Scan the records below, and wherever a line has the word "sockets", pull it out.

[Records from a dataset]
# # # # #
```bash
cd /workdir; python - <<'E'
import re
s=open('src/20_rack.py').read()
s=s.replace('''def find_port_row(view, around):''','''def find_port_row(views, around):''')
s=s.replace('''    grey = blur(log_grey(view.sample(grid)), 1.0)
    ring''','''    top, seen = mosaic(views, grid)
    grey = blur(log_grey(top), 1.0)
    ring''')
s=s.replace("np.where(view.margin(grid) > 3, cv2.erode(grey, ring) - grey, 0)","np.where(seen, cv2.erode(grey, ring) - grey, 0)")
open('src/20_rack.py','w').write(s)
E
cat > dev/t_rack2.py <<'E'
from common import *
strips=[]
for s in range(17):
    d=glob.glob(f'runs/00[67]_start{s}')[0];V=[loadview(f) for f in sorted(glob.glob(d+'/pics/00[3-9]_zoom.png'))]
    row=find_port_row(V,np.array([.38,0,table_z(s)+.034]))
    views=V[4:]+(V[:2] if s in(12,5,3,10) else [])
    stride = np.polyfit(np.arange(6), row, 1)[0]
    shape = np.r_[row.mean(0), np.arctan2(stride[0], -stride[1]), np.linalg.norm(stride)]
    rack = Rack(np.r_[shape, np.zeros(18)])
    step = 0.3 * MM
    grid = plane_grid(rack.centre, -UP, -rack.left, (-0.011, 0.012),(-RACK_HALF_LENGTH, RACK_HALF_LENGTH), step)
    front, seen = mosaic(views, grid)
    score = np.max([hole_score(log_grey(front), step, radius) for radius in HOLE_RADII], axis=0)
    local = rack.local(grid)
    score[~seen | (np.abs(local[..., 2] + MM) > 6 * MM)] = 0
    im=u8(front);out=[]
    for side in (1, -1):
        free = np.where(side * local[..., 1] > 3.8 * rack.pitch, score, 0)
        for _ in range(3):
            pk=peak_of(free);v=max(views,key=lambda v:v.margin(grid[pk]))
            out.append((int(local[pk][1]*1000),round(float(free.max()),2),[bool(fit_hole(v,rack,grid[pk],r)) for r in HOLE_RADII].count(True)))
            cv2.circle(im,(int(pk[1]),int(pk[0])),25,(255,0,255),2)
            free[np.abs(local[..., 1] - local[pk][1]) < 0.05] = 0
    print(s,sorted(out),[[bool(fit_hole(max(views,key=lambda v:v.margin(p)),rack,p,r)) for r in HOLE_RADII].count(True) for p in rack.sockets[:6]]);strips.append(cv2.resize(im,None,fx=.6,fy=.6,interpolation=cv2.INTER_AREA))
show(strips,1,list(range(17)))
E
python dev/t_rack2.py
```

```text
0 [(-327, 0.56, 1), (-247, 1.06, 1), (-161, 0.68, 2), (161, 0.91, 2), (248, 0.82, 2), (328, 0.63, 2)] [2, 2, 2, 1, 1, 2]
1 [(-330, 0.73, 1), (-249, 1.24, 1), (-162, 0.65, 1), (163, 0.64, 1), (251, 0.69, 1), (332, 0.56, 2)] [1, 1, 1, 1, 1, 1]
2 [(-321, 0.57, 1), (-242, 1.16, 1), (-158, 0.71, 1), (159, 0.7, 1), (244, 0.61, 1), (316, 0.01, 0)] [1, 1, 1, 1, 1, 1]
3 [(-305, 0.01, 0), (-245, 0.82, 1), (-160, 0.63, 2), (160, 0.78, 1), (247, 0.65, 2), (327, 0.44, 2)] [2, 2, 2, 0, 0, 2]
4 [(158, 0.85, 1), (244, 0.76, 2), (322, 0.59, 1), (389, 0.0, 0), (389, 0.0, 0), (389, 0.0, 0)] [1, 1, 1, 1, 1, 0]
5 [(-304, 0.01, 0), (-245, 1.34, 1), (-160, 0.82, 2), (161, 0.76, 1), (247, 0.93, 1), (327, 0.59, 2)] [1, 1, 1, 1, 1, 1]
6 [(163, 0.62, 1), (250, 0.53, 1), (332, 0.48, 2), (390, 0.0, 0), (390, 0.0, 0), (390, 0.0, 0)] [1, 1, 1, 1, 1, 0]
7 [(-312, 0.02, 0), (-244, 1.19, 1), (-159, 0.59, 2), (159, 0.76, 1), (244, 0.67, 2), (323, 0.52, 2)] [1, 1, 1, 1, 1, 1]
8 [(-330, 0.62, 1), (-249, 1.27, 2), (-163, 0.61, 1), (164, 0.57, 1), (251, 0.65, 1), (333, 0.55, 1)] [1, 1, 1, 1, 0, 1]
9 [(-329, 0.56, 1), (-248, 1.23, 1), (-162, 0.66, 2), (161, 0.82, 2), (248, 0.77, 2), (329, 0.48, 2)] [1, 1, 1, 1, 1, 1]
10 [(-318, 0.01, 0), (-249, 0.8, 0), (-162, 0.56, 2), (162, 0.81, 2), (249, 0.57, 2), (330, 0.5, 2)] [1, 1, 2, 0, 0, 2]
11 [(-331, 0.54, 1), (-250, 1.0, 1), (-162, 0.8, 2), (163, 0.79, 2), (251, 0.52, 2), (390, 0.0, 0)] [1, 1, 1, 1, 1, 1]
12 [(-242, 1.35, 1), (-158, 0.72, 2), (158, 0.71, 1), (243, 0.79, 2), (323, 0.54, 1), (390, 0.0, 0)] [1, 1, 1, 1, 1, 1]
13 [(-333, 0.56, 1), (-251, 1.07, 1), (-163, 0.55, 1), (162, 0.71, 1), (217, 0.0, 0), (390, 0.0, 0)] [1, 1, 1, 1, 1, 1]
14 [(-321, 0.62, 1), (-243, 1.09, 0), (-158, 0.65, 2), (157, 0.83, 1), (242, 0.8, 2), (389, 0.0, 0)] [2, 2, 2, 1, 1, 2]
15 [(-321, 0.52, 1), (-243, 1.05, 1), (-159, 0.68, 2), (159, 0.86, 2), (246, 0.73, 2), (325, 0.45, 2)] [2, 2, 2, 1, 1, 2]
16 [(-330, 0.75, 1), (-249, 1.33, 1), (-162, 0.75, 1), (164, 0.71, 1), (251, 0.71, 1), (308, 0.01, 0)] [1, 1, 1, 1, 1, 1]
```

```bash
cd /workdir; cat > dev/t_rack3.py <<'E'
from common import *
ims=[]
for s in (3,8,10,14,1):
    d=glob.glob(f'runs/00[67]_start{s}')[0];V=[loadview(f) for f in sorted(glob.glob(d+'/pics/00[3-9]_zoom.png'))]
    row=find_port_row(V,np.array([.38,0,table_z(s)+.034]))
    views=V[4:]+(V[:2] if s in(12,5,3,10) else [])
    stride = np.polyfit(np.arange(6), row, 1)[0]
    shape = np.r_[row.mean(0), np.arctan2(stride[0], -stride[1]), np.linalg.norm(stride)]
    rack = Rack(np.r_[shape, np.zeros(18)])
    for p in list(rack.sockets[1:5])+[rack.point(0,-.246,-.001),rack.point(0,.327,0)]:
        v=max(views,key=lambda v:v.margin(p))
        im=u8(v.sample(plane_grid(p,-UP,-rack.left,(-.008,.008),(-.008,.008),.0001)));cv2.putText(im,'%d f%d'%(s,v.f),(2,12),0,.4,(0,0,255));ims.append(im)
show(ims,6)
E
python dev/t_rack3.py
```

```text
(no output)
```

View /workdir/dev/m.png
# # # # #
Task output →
    print(s,sorted(out),[[bool(fit_hole(max(views,key=lambda v:v.margin(p)),rack,p,r)) for r in HOLE_RADII].count(True) for p in rack.sockets[:6]]);strips.append(cv2.resize(im,None,fx=.6,fy=.6,interpolation=cv2.INTER_AREA))
    for p in list(rack.sockets[1:5])+[rack.point(0,-.246,-.001),rack.point(0,.327,0)]:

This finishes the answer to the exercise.